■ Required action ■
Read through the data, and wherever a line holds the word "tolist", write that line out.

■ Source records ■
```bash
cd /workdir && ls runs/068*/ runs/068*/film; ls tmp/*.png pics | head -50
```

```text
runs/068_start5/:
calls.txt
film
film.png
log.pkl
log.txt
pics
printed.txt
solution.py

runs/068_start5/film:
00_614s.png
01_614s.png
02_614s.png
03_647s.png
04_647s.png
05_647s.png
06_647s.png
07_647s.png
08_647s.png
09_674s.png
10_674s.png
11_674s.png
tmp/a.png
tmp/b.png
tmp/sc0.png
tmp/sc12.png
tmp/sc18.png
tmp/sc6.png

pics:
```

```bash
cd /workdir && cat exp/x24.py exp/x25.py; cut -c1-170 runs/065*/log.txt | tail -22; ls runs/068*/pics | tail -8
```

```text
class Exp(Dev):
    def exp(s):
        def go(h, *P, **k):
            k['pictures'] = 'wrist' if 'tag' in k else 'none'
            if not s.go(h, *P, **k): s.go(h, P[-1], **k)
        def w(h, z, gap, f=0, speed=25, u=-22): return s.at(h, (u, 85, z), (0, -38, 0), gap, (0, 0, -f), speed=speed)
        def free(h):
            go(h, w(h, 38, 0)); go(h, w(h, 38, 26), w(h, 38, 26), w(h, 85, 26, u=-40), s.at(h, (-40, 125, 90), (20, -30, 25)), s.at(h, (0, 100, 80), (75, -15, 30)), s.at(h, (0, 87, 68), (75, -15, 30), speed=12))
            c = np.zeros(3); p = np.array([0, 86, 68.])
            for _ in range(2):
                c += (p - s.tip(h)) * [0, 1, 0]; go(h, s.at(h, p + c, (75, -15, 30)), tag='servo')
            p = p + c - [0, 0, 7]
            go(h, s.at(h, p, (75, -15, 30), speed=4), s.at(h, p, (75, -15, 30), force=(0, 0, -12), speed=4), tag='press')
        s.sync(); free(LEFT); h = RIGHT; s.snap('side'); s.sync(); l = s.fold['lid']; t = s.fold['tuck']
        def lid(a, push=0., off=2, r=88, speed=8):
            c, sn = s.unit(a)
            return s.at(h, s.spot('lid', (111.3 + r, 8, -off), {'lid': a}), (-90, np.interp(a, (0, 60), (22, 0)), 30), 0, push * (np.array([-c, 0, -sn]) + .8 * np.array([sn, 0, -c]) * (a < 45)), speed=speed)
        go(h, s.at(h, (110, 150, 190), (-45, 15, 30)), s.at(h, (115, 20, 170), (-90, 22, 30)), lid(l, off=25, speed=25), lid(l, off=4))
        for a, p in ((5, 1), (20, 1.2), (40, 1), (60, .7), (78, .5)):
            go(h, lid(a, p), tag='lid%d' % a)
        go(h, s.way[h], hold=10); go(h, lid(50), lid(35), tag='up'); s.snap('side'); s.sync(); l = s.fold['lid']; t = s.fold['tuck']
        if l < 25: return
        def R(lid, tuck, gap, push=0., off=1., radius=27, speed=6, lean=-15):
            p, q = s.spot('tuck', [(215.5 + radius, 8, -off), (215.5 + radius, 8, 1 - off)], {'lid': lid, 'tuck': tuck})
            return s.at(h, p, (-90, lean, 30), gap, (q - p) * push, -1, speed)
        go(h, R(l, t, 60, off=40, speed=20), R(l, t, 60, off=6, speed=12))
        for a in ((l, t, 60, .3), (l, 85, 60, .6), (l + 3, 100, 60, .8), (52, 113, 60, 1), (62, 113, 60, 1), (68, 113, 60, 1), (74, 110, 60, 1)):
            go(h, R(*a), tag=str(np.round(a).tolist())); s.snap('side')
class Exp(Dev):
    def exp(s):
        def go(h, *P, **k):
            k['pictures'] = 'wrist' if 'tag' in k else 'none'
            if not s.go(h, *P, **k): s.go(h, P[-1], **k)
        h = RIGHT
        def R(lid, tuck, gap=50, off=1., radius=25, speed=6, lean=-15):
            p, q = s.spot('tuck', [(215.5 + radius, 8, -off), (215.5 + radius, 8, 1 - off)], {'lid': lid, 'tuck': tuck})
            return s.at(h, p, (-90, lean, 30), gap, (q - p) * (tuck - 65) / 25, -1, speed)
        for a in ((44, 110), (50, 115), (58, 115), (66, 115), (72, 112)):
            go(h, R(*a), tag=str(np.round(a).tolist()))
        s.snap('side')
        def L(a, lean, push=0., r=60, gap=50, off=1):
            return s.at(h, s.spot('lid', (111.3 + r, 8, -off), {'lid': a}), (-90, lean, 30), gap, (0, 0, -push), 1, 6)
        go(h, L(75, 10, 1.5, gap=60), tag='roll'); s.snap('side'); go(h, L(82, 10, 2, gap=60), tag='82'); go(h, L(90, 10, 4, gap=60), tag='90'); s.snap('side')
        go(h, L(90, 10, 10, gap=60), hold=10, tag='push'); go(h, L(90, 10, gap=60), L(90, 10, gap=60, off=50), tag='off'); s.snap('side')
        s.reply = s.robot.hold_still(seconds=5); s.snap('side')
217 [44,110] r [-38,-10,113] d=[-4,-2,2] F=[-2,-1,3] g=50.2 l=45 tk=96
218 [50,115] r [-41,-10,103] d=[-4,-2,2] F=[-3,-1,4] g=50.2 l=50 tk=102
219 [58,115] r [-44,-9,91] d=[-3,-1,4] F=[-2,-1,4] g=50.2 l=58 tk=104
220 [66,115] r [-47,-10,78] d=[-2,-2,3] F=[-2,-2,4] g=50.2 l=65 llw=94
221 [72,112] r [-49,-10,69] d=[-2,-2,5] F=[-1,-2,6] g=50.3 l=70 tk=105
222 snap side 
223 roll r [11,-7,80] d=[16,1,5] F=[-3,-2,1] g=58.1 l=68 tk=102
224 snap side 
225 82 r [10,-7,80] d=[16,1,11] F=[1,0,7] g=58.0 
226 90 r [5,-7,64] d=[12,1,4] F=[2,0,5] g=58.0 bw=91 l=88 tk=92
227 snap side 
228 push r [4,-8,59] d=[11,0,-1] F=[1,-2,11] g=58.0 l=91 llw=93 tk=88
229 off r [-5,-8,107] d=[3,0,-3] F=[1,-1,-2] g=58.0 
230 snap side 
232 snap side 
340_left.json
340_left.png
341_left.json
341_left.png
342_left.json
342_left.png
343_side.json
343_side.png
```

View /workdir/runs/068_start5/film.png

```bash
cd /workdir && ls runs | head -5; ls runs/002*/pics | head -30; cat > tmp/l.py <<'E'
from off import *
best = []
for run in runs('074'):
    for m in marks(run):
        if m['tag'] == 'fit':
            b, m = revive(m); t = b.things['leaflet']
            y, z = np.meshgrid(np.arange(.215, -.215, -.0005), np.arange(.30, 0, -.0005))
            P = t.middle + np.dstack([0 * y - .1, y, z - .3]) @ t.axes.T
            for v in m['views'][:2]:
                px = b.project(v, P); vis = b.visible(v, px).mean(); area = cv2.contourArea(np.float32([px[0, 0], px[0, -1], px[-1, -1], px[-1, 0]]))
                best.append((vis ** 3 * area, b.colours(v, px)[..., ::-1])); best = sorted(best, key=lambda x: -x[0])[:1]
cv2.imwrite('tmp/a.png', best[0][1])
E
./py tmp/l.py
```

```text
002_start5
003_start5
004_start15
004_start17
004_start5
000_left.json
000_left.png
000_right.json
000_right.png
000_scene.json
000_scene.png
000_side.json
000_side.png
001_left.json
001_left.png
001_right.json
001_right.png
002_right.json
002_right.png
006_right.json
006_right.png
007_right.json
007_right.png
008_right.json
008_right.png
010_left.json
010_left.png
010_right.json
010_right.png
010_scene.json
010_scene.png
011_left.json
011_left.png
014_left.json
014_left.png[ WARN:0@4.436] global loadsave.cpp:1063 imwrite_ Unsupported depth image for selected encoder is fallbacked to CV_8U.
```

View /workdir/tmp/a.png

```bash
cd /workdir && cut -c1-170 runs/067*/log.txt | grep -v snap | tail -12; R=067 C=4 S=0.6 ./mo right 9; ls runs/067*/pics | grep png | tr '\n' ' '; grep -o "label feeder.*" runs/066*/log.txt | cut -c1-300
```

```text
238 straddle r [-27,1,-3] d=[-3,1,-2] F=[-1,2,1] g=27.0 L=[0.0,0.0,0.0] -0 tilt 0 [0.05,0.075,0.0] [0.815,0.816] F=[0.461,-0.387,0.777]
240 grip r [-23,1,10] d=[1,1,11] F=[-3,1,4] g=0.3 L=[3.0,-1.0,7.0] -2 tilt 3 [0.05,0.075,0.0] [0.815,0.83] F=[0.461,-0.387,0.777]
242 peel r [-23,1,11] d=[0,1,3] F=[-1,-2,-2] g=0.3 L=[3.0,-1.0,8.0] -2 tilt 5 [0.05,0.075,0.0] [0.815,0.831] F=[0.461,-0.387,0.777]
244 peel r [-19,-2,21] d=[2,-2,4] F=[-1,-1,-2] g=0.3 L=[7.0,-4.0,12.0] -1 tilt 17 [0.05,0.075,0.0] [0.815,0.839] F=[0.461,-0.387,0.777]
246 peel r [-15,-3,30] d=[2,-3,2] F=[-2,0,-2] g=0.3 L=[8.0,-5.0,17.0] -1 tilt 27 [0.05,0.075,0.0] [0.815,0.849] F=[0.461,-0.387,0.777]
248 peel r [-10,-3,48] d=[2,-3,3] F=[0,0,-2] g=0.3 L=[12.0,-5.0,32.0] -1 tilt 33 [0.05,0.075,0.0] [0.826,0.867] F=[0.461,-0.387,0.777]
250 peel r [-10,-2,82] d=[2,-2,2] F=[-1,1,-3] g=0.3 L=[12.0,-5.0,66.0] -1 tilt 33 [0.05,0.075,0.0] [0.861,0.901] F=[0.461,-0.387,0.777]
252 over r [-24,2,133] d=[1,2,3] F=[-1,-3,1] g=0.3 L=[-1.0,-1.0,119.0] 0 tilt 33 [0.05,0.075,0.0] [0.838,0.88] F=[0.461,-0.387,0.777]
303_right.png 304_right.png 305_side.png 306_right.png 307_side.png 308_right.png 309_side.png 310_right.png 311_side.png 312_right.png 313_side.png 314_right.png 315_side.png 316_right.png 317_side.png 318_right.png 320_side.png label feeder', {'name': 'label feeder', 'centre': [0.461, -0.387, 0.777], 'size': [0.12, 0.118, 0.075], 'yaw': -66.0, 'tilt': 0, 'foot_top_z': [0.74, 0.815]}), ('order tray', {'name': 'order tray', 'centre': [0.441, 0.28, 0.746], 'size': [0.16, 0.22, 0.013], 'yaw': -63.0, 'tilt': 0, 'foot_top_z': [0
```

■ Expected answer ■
            go(h, R(*a), tag=str(np.round(a).tolist())); s.snap('side')
            go(h, R(*a), tag=str(np.round(a).tolist()))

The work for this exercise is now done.